July 14, 2026
This week’s photo is courtesy of Russell Drilling Company- Nacogdoches, TX, USA.
Safety Focus
Part 2 of 4: The Vehicle, and Knowing Which Rules Apply to Your Operation
The vehicle is item number two that we want to cover this week, and for a lot of us it comes with a wrinkle: working on a mine property comes with its own set of standards. The moment you roll onto that site, the rulebook changes, and not by your choosing.
Here is what many contractors do not know. The Mine Act defines an operator to include independent contractors performing services or construction at a mine. That makes you an operator. MSHA has jurisdiction over your work there. You need an MSHA contractor identification number and your crew needs site-specific hazard training before boots hit the ground. Both you and the mine operator can be cited for the same violation. Jurisdiction is dictated by the project location, not by whatever set of standards you prefer (OSHA vs MSHA).
Which brings us to the vehicle standard that catches people. Under 30 CFR 56.14100, self-propelled mobile equipment to be used during a shift must be inspected by the equipment operator before it is placed in operation on that shift. MSHA applies that standard to all self-propelled equipment on mine property, and its own policy manual says so explicitly: it includes vans, Suburbans, and pickup trucks used at the mine and kept on mine property. Your service truck is included. The guy driving it does the inspection, not a mechanic back at the shop, and not once a week. Once you are in the driver seat, you are responsible for that vehicle and every part of it.
Defects affecting safety get corrected.
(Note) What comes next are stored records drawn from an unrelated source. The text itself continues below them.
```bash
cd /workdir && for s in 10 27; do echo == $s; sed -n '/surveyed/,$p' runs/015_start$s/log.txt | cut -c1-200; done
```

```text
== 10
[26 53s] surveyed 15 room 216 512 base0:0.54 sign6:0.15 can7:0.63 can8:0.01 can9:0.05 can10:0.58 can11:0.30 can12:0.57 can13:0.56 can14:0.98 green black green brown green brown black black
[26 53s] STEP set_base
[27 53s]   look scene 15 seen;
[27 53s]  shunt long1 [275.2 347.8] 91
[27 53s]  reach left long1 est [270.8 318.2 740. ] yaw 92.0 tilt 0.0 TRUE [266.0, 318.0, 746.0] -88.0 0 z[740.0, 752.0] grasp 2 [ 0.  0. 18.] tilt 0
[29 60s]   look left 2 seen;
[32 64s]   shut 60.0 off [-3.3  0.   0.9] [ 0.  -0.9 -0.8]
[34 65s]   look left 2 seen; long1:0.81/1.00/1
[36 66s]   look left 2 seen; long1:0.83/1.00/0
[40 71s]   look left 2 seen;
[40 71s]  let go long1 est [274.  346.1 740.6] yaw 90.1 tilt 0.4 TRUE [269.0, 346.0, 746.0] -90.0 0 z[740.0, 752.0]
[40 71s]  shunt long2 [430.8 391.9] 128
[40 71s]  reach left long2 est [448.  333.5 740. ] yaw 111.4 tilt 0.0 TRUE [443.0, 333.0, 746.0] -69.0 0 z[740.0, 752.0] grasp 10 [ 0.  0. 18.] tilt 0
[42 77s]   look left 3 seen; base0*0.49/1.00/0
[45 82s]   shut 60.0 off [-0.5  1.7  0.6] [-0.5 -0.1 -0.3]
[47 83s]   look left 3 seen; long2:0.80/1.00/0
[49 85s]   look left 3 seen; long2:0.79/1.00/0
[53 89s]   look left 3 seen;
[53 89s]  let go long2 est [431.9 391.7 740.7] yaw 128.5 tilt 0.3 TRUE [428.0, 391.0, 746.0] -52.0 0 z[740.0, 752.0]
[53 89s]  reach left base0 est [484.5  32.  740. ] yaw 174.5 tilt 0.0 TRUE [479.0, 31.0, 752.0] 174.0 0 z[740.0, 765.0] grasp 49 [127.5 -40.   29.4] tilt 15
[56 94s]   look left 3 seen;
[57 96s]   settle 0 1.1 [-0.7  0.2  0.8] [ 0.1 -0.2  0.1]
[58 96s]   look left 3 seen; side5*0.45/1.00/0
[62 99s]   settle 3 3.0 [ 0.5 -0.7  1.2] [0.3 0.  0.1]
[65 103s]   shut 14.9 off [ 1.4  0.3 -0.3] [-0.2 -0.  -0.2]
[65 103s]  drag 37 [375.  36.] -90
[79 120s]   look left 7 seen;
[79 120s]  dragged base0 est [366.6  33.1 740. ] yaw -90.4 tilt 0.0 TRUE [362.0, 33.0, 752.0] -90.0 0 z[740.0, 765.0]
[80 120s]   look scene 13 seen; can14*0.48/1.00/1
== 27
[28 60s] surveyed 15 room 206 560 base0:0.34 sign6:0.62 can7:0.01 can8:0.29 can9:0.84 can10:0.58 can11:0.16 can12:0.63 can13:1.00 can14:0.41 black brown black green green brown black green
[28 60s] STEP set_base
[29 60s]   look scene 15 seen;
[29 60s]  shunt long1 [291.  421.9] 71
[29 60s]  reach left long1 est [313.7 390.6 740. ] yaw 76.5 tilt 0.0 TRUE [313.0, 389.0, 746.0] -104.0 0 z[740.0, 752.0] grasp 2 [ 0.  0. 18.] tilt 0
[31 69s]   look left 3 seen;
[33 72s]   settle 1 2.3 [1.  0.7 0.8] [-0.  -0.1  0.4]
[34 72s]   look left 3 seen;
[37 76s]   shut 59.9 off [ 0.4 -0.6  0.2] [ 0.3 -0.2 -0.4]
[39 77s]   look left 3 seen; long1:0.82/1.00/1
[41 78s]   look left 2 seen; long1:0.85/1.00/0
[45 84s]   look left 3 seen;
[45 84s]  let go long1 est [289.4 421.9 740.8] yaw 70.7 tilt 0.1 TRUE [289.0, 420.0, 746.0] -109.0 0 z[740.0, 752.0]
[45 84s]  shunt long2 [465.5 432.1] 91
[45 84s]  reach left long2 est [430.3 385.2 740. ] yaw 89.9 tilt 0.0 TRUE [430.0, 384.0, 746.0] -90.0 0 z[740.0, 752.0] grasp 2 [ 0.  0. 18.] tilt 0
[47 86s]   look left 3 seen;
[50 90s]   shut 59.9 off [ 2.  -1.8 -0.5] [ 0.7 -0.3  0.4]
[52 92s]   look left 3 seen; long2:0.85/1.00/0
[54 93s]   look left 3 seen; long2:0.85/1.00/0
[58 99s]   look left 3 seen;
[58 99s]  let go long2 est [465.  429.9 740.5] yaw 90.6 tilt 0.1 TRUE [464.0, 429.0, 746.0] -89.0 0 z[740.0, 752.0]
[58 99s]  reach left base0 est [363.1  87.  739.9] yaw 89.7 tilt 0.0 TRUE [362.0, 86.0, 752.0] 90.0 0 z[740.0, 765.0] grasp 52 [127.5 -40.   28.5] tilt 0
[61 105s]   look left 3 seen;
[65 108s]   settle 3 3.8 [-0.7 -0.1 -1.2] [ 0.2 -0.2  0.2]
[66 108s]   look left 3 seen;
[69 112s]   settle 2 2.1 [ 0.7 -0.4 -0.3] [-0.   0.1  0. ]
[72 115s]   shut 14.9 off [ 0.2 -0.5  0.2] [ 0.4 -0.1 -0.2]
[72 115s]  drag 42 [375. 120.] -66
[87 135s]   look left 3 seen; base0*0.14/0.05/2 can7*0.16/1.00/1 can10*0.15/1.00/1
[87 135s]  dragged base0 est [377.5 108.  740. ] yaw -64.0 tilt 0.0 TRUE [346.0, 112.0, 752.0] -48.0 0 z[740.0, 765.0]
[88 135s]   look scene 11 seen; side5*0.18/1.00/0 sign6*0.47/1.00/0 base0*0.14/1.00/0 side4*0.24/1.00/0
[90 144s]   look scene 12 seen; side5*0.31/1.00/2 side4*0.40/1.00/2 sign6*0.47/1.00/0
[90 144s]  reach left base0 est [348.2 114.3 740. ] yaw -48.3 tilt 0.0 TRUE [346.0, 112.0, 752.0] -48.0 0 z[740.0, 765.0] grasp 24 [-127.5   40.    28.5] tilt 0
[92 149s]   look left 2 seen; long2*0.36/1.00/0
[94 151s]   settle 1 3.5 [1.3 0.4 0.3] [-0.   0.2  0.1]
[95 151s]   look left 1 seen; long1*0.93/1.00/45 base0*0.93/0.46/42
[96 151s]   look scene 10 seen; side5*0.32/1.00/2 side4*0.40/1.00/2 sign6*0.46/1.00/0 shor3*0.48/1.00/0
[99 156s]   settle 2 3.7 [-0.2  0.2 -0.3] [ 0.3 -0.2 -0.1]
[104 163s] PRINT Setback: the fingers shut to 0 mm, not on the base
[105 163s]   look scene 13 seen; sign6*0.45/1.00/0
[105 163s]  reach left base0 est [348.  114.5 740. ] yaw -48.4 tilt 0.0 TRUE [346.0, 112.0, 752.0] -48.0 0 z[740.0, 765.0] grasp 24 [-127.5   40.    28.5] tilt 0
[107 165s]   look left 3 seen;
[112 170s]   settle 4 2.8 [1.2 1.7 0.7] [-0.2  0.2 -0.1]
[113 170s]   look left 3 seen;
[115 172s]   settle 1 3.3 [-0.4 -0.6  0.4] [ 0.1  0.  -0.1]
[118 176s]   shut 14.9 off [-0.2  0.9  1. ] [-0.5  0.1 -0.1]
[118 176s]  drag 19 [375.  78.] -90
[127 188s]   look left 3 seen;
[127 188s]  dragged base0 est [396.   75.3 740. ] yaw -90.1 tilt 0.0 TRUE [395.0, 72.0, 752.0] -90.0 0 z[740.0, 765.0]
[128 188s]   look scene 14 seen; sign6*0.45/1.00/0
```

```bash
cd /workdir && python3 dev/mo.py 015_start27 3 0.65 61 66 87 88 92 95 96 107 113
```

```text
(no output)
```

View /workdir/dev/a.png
If a defect is not corrected immediately, it must be reported to and recorded by the mine operator, and that record stays at the mine until the defect is fixed. Note that backup alarms and horns have their own standard. Off mine property, your DOT pre-trip is the requirement, and the habit is identical: the person driving it performs the inspection before it moves.
The practice worth adopting regardless of what kind of site you are on: follow the stricter of the two standards. Then it does not matter where the next job takes you.
Key Takeaways
• On mine property you are an operator under the Mine Act. Contractor ID number and site-specific training are required before you arrive, not after.
• MSHA pre-shift inspection covers your pickup, not just the rig. The operator of the equipment does the inspection, every shift.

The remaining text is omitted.